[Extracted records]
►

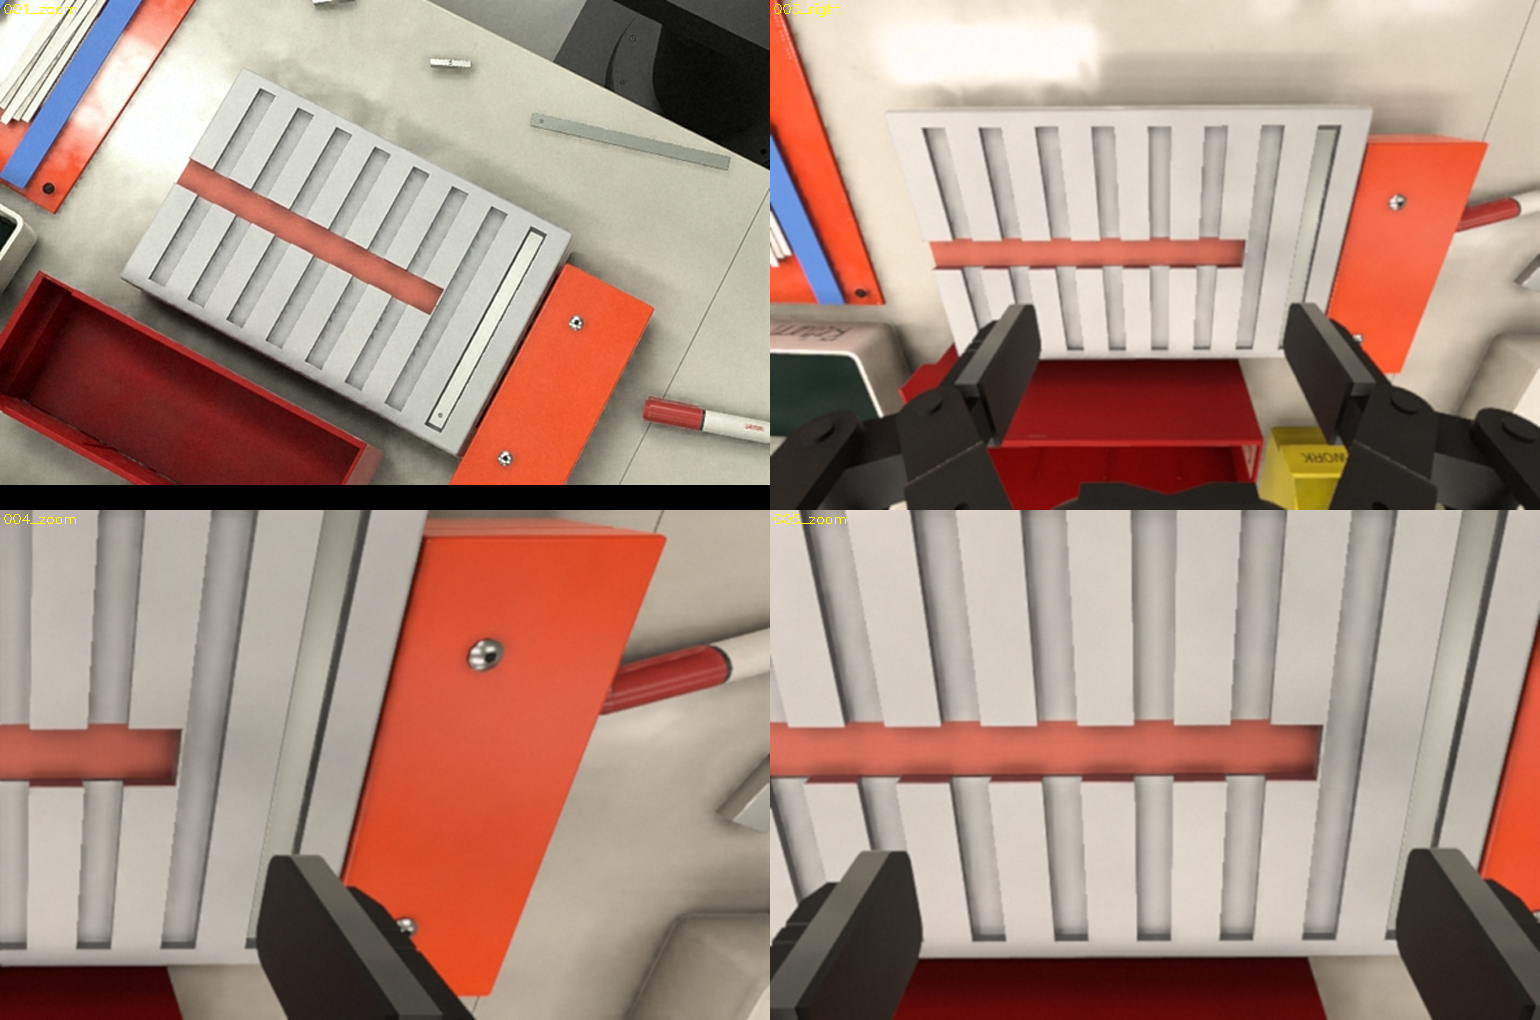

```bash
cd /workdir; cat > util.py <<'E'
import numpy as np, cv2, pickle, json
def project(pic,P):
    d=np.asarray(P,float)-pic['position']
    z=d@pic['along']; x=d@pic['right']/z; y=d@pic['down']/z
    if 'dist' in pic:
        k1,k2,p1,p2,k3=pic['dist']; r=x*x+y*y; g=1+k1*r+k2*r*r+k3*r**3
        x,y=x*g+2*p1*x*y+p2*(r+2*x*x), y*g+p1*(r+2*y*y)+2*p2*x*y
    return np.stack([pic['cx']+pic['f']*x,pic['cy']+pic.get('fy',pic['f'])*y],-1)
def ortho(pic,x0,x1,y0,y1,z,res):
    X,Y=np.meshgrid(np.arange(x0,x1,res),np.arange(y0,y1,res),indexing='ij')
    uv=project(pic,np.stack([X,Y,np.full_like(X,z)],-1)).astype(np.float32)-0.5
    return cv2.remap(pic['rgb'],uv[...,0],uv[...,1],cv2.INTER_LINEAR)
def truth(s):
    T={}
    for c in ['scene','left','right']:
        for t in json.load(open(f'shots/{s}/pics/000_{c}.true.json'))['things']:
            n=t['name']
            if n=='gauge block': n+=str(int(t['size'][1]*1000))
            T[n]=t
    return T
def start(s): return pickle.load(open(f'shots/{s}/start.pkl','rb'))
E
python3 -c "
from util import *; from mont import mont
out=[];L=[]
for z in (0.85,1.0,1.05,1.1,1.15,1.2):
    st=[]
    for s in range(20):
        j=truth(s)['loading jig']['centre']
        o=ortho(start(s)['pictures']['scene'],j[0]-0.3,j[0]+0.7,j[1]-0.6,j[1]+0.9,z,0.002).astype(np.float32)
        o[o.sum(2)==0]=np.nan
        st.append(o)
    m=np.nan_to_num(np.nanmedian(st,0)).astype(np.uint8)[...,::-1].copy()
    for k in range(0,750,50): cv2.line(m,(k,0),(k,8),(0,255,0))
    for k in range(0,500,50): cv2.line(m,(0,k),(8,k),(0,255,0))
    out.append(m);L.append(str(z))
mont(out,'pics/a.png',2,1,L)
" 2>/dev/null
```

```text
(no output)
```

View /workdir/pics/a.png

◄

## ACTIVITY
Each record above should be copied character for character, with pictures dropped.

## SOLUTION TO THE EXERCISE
```bash
cd /workdir; cat > util.py <<'E'
import numpy as np, cv2, pickle, json
def project(pic,P):
    d=np.asarray(P,float)-pic['position']
    z=d@pic['along']; x=d@pic['right']/z; y=d@pic['down']/z
    if 'dist' in pic:
        k1,k2,p1,p2,k3=pic['dist']; r=x*x+y*y; g=1+k1*r+k2*r*r+k3*r**3
        x,y=x*g+2*p1*x*y+p2*(r+2*x*x), y*g+p1*(r+2*y*y)+2*p2*x*y
    return np.stack([pic['cx']+pic['f']*x,pic['cy']+pic.get('fy',pic['f'])*y],-1)
def ortho(pic,x0,x1,y0,y1,z,res):
    X,Y=np.meshgrid(np.arange(x0,x1,res),np.arange(y0,y1,res),indexing='ij')
    uv=project(pic,np.stack([X,Y,np.full_like(X,z)],-1)).astype(np.float32)-0.5
    return cv2.remap(pic['rgb'],uv[...,0],uv[...,1],cv2.INTER_LINEAR)
def truth(s):
    T={}
    for c in ['scene','left','right']:
        for t in json.load(open(f'shots/{s}/pics/000_{c}.true.json'))['things']:
            n=t['name']
            if n=='gauge block': n+=str(int(t['size'][1]*1000))
            T[n]=t
    return T
def start(s): return pickle.load(open(f'shots/{s}/start.pkl','rb'))
E
python3 -c "
from util import *; from mont import mont
out=[];L=[]
for z in (0.85,1.0,1.05,1.1,1.15,1.2):
    st=[]
    for s in range(20):
        j=truth(s)['loading jig']['centre']
        o=ortho(start(s)['pictures']['scene'],j[0]-0.3,j[0]+0.7,j[1]-0.6,j[1]+0.9,z,0.002).astype(np.float32)
        o[o.sum(2)==0]=np.nan
        st.append(o)
    m=np.nan_to_num(np.nanmedian(st,0)).astype(np.uint8)[...,::-1].copy()
    for k in range(0,750,50): cv2.line(m,(k,0),(k,8),(0,255,0))
    for k in range(0,500,50): cv2.line(m,(0,k),(8,k),(0,255,0))
    out.append(m);L.append(str(z))
mont(out,'pics/a.png',2,1,L)
" 2>/dev/null
```

```text
(no output)
```

View /workdir/pics/a.png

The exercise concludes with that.